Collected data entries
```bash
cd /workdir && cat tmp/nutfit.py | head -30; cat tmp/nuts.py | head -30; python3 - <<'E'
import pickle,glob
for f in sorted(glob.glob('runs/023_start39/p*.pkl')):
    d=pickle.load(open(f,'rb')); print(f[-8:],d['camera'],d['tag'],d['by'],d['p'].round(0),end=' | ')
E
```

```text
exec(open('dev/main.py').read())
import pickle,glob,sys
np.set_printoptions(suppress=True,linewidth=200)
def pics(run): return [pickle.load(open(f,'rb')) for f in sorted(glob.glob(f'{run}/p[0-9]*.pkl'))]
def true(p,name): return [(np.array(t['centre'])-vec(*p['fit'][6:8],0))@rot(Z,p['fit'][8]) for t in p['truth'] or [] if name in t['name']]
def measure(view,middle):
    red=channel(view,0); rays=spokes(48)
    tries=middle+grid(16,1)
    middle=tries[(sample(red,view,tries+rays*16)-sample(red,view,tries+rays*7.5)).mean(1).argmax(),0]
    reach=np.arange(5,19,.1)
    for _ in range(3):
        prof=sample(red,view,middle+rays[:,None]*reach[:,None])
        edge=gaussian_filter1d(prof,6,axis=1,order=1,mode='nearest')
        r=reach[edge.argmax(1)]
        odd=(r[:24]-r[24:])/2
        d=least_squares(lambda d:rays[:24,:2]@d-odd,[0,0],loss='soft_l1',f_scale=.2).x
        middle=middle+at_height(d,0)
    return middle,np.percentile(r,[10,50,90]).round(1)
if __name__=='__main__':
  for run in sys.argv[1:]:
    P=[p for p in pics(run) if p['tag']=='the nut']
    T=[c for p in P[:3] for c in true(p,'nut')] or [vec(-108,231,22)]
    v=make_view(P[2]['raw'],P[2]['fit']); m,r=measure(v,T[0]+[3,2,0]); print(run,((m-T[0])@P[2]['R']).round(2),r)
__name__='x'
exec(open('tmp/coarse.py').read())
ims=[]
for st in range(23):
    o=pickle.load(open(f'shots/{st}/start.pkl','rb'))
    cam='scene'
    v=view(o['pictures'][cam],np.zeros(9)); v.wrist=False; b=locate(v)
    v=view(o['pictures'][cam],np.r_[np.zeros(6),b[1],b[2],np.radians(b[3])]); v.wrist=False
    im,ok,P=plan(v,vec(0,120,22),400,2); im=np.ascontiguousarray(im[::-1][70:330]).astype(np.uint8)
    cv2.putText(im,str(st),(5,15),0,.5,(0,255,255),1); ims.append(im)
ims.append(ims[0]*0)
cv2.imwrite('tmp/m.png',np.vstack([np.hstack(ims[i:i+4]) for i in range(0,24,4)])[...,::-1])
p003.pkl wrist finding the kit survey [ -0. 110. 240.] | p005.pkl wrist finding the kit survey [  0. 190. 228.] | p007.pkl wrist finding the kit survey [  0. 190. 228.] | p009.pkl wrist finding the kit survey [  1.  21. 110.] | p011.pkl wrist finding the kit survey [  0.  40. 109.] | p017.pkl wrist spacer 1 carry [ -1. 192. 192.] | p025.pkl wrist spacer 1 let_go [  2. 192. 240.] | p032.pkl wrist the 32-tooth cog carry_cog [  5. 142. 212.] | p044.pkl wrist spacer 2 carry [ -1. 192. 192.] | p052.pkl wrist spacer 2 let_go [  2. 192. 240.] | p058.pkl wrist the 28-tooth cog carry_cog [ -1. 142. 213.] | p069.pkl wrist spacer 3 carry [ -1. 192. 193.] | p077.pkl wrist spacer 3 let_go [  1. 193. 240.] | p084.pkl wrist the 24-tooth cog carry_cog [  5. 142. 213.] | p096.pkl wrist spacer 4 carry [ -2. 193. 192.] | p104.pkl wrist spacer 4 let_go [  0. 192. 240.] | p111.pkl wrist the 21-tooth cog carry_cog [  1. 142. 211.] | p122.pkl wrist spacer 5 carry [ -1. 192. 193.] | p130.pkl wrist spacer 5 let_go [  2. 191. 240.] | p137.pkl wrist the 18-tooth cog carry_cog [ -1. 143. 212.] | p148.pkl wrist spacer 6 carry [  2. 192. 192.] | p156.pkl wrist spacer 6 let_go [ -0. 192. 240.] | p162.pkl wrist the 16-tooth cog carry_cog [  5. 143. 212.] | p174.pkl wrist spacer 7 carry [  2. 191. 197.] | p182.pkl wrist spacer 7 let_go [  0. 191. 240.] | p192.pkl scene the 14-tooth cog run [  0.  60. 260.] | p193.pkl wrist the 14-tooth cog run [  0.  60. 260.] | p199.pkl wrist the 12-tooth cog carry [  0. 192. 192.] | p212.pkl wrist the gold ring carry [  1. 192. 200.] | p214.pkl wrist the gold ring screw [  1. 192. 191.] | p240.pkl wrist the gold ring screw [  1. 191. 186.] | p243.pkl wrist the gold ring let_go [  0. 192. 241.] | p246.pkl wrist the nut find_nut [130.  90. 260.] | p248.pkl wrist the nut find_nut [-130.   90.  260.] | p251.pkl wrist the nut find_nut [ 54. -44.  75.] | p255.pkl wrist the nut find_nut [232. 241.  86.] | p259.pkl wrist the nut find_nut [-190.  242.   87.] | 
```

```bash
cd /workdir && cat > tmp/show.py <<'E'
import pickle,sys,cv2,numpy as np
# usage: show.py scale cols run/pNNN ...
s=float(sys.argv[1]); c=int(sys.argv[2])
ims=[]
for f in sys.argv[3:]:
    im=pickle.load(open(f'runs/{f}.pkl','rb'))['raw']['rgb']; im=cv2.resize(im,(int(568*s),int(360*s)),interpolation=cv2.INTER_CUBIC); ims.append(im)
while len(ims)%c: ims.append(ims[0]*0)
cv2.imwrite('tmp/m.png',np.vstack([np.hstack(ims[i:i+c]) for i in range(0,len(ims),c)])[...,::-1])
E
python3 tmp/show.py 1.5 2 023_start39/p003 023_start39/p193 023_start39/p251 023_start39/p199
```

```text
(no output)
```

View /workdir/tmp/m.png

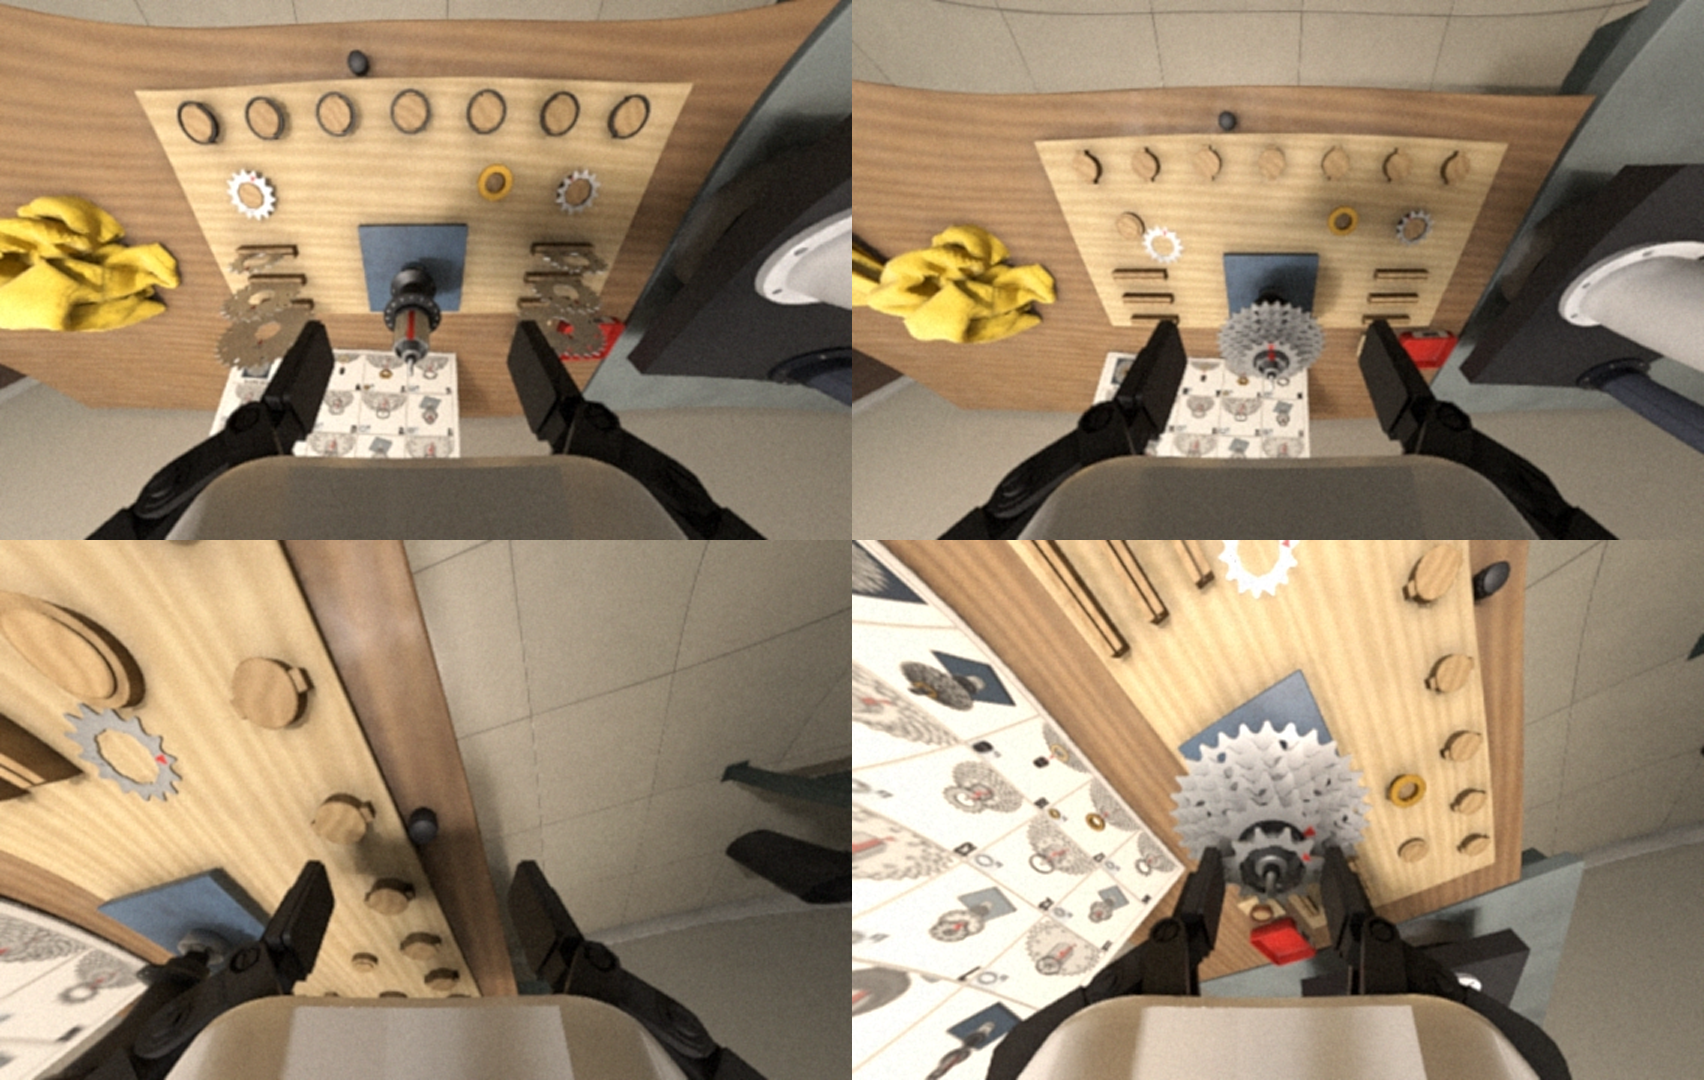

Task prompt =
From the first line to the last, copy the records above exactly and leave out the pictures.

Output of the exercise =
```bash
cd /workdir && cat tmp/nutfit.py | head -30; cat tmp/nuts.py | head -30; python3 - <<'E'
import pickle,glob
for f in sorted(glob.glob('runs/023_start39/p*.pkl')):
    d=pickle.load(open(f,'rb')); print(f[-8:],d['camera'],d['tag'],d['by'],d['p'].round(0),end=' | ')
E
```

```text
exec(open('dev/main.py').read())
import pickle,glob,sys
np.set_printoptions(suppress=True,linewidth=200)
def pics(run): return [pickle.load(open(f,'rb')) for f in sorted(glob.glob(f'{run}/p[0-9]*.pkl'))]
def true(p,name): return [(np.array(t['centre'])-vec(*p['fit'][6:8],0))@rot(Z,p['fit'][8]) for t in p['truth'] or [] if name in t['name']]
def measure(view,middle):
    red=channel(view,0); rays=spokes(48)
    tries=middle+grid(16,1)
    middle=tries[(sample(red,view,tries+rays*16)-sample(red,view,tries+rays*7.5)).mean(1).argmax(),0]
    reach=np.arange(5,19,.1)
    for _ in range(3):
        prof=sample(red,view,middle+rays[:,None]*reach[:,None])
        edge=gaussian_filter1d(prof,6,axis=1,order=1,mode='nearest')
        r=reach[edge.argmax(1)]
        odd=(r[:24]-r[24:])/2
        d=least_squares(lambda d:rays[:24,:2]@d-odd,[0,0],loss='soft_l1',f_scale=.2).x
        middle=middle+at_height(d,0)
    return middle,np.percentile(r,[10,50,90]).round(1)
if __name__=='__main__':
  for run in sys.argv[1:]:
    P=[p for p in pics(run) if p['tag']=='the nut']
    T=[c for p in P[:3] for c in true(p,'nut')] or [vec(-108,231,22)]
    v=make_view(P[2]['raw'],P[2]['fit']); m,r=measure(v,T[0]+[3,2,0]); print(run,((m-T[0])@P[2]['R']).round(2),r)
__name__='x'
exec(open('tmp/coarse.py').read())
ims=[]
for st in range(23):
    o=pickle.load(open(f'shots/{st}/start.pkl','rb'))
    cam='scene'
    v=view(o['pictures'][cam],np.zeros(9)); v.wrist=False; b=locate(v)
    v=view(o['pictures'][cam],np.r_[np.zeros(6),b[1],b[2],np.radians(b[3])]); v.wrist=False
    im,ok,P=plan(v,vec(0,120,22),400,2); im=np.ascontiguousarray(im[::-1][70:330]).astype(np.uint8)
    cv2.putText(im,str(st),(5,15),0,.5,(0,255,255),1); ims.append(im)
ims.append(ims[0]*0)
cv2.imwrite('tmp/m.png',np.vstack([np.hstack(ims[i:i+4]) for i in range(0,24,4)])[...,::-1])
p003.pkl wrist finding the kit survey [ -0. 110. 240.] | p005.pkl wrist finding the kit survey [  0. 190. 228.] | p007.pkl wrist finding the kit survey [  0. 190. 228.] | p009.pkl wrist finding the kit survey [  1.  21. 110.] | p011.pkl wrist finding the kit survey [  0.  40. 109.] | p017.pkl wrist spacer 1 carry [ -1. 192. 192.] | p025.pkl wrist spacer 1 let_go [  2. 192. 240.] | p032.pkl wrist the 32-tooth cog carry_cog [  5. 142. 212.] | p044.pkl wrist spacer 2 carry [ -1. 192. 192.] | p052.pkl wrist spacer 2 let_go [  2. 192. 240.] | p058.pkl wrist the 28-tooth cog carry_cog [ -1. 142. 213.] | p069.pkl wrist spacer 3 carry [ -1. 192. 193.] | p077.pkl wrist spacer 3 let_go [  1. 193. 240.] | p084.pkl wrist the 24-tooth cog carry_cog [  5. 142. 213.] | p096.pkl wrist spacer 4 carry [ -2. 193. 192.] | p104.pkl wrist spacer 4 let_go [  0. 192. 240.] | p111.pkl wrist the 21-tooth cog carry_cog [  1. 142. 211.] | p122.pkl wrist spacer 5 carry [ -1. 192. 193.] | p130.pkl wrist spacer 5 let_go [  2. 191. 240.] | p137.pkl wrist the 18-tooth cog carry_cog [ -1. 143. 212.] | p148.pkl wrist spacer 6 carry [  2. 192. 192.] | p156.pkl wrist spacer 6 let_go [ -0. 192. 240.] | p162.pkl wrist the 16-tooth cog carry_cog [  5. 143. 212.] | p174.pkl wrist spacer 7 carry [  2. 191. 197.] | p182.pkl wrist spacer 7 let_go [  0. 191. 240.] | p192.pkl scene the 14-tooth cog run [  0.  60. 260.] | p193.pkl wrist the 14-tooth cog run [  0.  60. 260.] | p199.pkl wrist the 12-tooth cog carry [  0. 192. 192.] | p212.pkl wrist the gold ring carry [  1. 192. 200.] | p214.pkl wrist the gold ring screw [  1. 192. 191.] | p240.pkl wrist the gold ring screw [  1. 191. 186.] | p243.pkl wrist the gold ring let_go [  0. 192. 241.] | p246.pkl wrist the nut find_nut [130.  90. 260.] | p248.pkl wrist the nut find_nut [-130.   90.  260.] | p251.pkl wrist the nut find_nut [ 54. -44.  75.] | p255.pkl wrist the nut find_nut [232. 241.  86.] | p259.pkl wrist the nut find_nut [-190.  242.   87.] | 
```

```bash
cd /workdir && cat > tmp/show.py <<'E'
import pickle,sys,cv2,numpy as np
# usage: show.py scale cols run/pNNN ...
s=float(sys.argv[1]); c=int(sys.argv[2])
ims=[]
for f in sys.argv[3:]:
    im=pickle.load(open(f'runs/{f}.pkl','rb'))['raw']['rgb']; im=cv2.resize(im,(int(568*s),int(360*s)),interpolation=cv2.INTER_CUBIC); ims.append(im)
while len(ims)%c: ims.append(ims[0]*0)
cv2.imwrite('tmp/m.png',np.vstack([np.hstack(ims[i:i+c]) for i in range(0,len(ims),c)])[...,::-1])
E
python3 tmp/show.py 1.5 2 023_start39/p003 023_start39/p193 023_start39/p251 023_start39/p199
```

```text
(no output)
```

View /workdir/tmp/m.png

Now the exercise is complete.